No Senado, Rogério Marinho afirmou que espera que o STF garanta o direito ao contraditório

No Senado, Rogério Marinho (PL-RN) afirmou que a decisão da PGR não surpreendeu. Ele destacou que a bancada espera que o STF garanta o direito ao contraditório e à ampla defesa do ex-presidente.

“Certos de sua inocência, esperamos com serenidade que a Justiça seja feita e que, finalmente, sejam observados os princípios do juízo natural, do contraditório, da ampla defesa e do devido processo legal”, declarou Rogério Marinho.

Caroline de Toni (PL-SC), deputada e líder da minoria na Câmara, também denunciou o que chamou de perseguição política contra Bolsonaro. Segundo ela, o processo tem bases claramente políticas e enfraquece o Estado Democrático de Direito. A parlamentar ainda sugeriu que figuras influentes atuam nos bastidores dessa ofensiva.

“A perseguição política no Brasil tem patronos – e todos sabem quem são”, afirmou a deputada. “Hoje, o maior líder deste país torna-se formalmente vítima da ditadura. Um processo cujos fundamentos são claramente políticos demonstra que o Estado Democrático de Direito não passa de letra morta. Quem coloca sua digital nisso não tem qualquer respeito pelo Brasil.”

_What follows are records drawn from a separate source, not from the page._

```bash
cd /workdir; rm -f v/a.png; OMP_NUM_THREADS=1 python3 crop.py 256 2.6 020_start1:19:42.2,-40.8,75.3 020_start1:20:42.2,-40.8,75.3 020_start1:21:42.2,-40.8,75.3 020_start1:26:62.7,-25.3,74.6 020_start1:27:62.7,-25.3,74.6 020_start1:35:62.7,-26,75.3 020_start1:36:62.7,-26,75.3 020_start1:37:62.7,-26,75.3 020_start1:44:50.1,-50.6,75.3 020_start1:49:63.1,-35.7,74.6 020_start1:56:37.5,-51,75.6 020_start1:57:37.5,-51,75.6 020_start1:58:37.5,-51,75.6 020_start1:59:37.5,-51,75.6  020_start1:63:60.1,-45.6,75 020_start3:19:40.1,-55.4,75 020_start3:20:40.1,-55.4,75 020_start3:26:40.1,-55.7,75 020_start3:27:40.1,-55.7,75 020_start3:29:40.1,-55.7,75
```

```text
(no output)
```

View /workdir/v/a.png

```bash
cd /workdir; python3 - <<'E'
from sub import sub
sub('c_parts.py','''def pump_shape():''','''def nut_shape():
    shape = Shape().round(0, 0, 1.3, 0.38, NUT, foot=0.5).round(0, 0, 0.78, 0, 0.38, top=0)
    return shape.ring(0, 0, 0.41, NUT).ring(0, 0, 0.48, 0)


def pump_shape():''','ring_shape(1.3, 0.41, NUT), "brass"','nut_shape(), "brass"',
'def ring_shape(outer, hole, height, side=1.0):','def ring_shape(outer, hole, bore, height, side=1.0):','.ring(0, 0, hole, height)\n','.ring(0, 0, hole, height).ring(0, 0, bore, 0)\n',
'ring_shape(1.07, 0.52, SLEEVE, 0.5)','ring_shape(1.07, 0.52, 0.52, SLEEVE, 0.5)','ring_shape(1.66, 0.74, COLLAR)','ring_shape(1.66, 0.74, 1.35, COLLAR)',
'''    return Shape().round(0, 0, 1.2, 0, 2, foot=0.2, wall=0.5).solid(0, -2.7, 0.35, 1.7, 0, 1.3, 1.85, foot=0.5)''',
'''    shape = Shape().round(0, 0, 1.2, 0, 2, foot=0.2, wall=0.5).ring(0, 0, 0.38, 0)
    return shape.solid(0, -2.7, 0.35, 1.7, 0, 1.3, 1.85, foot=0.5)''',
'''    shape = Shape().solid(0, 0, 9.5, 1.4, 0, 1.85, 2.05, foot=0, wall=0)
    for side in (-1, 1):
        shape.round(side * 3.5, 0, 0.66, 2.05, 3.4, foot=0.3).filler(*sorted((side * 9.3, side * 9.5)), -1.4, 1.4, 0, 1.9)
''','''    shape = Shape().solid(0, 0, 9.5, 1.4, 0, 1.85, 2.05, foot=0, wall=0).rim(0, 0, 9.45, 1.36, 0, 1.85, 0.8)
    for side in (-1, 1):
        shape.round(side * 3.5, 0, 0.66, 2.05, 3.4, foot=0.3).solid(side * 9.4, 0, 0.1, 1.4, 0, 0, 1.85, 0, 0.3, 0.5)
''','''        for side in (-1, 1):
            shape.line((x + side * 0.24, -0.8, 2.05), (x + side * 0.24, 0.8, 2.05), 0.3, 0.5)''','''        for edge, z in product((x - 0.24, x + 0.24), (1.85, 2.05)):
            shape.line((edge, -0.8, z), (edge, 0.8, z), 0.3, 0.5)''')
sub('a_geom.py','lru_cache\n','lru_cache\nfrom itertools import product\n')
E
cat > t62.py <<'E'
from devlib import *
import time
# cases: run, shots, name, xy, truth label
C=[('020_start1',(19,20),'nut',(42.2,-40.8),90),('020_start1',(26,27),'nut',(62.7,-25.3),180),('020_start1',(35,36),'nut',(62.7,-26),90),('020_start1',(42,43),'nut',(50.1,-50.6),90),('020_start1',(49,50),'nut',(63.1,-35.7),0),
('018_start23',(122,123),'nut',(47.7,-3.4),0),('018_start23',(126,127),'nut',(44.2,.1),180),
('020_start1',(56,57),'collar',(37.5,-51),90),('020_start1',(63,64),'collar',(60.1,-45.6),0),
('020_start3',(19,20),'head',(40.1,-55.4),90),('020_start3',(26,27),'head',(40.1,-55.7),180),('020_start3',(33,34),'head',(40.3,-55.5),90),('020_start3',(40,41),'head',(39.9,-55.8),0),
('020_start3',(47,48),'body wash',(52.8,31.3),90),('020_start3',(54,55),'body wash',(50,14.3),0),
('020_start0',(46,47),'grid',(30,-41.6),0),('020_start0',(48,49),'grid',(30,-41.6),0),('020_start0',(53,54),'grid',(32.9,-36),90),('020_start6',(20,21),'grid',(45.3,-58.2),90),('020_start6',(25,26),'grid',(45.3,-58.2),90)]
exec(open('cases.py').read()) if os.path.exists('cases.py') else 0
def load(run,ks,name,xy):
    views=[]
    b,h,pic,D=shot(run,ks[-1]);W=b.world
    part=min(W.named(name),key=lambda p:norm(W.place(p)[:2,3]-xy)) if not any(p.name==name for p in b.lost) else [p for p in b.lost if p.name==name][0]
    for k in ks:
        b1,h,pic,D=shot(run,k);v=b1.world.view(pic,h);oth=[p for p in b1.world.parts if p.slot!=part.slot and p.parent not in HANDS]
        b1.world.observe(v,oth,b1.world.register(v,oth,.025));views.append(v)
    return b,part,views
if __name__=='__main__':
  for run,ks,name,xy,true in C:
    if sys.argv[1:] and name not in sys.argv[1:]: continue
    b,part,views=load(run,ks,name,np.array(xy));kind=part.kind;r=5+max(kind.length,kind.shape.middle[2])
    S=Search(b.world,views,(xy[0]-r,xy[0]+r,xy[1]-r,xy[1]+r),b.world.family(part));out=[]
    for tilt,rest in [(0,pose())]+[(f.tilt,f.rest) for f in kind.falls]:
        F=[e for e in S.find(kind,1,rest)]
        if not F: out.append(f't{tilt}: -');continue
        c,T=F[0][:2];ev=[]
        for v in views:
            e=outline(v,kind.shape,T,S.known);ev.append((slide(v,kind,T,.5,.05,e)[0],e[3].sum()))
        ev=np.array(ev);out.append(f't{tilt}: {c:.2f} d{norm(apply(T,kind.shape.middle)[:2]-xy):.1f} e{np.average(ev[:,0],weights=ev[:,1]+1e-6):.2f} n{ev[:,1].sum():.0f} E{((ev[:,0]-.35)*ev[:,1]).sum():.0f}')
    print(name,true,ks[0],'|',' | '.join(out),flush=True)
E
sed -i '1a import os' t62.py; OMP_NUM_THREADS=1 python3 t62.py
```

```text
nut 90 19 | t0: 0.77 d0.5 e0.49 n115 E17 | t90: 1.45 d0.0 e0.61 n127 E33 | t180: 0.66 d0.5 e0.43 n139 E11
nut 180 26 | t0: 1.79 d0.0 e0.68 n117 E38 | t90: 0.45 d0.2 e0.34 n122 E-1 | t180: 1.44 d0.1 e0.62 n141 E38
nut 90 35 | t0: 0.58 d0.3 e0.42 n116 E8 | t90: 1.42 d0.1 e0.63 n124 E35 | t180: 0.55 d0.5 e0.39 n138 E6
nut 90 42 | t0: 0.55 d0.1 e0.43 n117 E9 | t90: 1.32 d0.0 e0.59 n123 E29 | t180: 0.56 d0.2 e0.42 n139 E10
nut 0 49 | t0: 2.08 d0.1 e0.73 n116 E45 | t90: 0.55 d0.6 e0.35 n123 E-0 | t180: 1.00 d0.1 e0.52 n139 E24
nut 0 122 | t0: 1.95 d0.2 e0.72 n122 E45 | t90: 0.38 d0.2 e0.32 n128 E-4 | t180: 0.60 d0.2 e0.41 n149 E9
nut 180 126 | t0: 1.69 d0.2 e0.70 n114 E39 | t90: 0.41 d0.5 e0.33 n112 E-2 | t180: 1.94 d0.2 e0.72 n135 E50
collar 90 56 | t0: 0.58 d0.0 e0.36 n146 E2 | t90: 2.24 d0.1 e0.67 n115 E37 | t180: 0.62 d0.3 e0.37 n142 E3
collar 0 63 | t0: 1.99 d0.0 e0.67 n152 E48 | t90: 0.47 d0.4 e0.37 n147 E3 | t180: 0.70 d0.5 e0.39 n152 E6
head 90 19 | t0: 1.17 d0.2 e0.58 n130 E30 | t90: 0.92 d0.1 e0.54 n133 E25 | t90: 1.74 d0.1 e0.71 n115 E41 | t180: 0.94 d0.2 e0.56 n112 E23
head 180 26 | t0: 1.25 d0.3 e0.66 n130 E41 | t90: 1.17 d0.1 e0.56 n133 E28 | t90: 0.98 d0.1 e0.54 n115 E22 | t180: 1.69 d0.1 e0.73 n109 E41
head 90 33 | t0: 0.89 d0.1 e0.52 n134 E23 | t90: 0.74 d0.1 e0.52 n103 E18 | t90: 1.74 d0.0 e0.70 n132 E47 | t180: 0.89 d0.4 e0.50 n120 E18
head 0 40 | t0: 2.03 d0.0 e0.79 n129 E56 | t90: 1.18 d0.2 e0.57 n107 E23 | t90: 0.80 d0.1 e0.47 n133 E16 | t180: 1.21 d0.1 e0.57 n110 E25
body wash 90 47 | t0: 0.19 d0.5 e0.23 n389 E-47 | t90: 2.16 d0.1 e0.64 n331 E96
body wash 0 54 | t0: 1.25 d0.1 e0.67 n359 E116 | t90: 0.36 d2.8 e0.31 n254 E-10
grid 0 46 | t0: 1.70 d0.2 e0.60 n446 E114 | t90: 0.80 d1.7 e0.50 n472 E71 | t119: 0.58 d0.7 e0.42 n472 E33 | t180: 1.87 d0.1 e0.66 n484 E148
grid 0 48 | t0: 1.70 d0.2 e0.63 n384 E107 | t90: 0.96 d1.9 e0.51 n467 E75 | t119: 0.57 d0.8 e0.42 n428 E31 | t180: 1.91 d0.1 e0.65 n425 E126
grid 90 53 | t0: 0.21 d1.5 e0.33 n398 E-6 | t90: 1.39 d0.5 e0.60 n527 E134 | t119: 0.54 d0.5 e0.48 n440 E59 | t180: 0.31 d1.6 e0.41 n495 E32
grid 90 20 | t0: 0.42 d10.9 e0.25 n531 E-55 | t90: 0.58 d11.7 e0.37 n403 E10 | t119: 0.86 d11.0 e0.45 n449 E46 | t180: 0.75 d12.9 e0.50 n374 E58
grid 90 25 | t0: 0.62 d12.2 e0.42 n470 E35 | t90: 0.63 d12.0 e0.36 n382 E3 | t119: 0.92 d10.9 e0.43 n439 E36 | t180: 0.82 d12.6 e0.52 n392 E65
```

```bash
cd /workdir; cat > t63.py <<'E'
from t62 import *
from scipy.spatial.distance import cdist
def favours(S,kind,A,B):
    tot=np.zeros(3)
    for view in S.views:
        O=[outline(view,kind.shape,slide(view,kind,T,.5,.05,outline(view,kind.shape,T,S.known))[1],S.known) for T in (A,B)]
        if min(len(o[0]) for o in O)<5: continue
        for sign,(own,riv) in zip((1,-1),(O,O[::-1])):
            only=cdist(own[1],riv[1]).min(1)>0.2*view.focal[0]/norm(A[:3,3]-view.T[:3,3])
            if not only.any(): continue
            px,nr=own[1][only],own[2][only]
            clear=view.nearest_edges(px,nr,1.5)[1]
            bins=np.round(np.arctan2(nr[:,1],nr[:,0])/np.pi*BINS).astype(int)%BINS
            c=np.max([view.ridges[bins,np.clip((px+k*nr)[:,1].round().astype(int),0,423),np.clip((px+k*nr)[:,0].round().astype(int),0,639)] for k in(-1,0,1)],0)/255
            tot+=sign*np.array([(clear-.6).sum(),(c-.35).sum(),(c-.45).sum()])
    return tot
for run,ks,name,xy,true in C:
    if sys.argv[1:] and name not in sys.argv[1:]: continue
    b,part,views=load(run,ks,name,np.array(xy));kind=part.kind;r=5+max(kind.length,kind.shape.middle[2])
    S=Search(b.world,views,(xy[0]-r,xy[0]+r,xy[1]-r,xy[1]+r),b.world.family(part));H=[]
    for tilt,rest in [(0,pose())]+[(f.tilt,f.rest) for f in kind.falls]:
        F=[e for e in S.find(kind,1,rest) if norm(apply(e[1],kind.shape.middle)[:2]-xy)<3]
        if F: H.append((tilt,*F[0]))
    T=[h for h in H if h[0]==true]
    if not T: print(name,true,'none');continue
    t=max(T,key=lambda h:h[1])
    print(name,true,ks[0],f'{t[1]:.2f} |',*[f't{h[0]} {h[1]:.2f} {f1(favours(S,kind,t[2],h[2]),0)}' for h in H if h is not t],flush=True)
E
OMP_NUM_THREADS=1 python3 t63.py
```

O deputado Sóstenes Cavalcante (PL-RJ), líder do PL na Câmara, direcionou críticas à PGR e a acusou de transformar a situação em uma guerra política. Ele garantiu que os parlamentares aliados a Bolsonaro não aceitarão as investidas jurídicas sem reação. Para Cavalcante, a tentativa de prender o maior líder da direita visa a calar milhões de brasileiros.

Ciro Nogueira (PP-PI), senador e ex-ministro da Casa Civil de Bolsonaro, demonstrou apoio ao ex-presidente nas redes sociais. Ele publicou uma mensagem em que repete três vezes a frase: “Bolsonaro é um homem de bem, honesto e inocente”.

A denúncia apresentada pela PGR acusa Bolsonaro de cinco crimes

A denúncia apresentada pela PGR acusa Bolsonaro de cinco crimes: dano qualificado com uso de violência e grave ameaça; deterioração do patrimônio tombado; abolição violenta do Estado Democrático de Direito; golpe de Estado e organização criminosa. As penas somadas podem ultrapassar 43 anos de prisão.

A acusação descreve Bolsonaro como o líder de uma organização criminosa fundamentada em um projeto autoritário de poder, contando com influência de setores militares. General Walter Braga Netto, ex-ministro da Defesa, também foi apontado como um dos comandantes do esquema e se encontra em prisão preventiva.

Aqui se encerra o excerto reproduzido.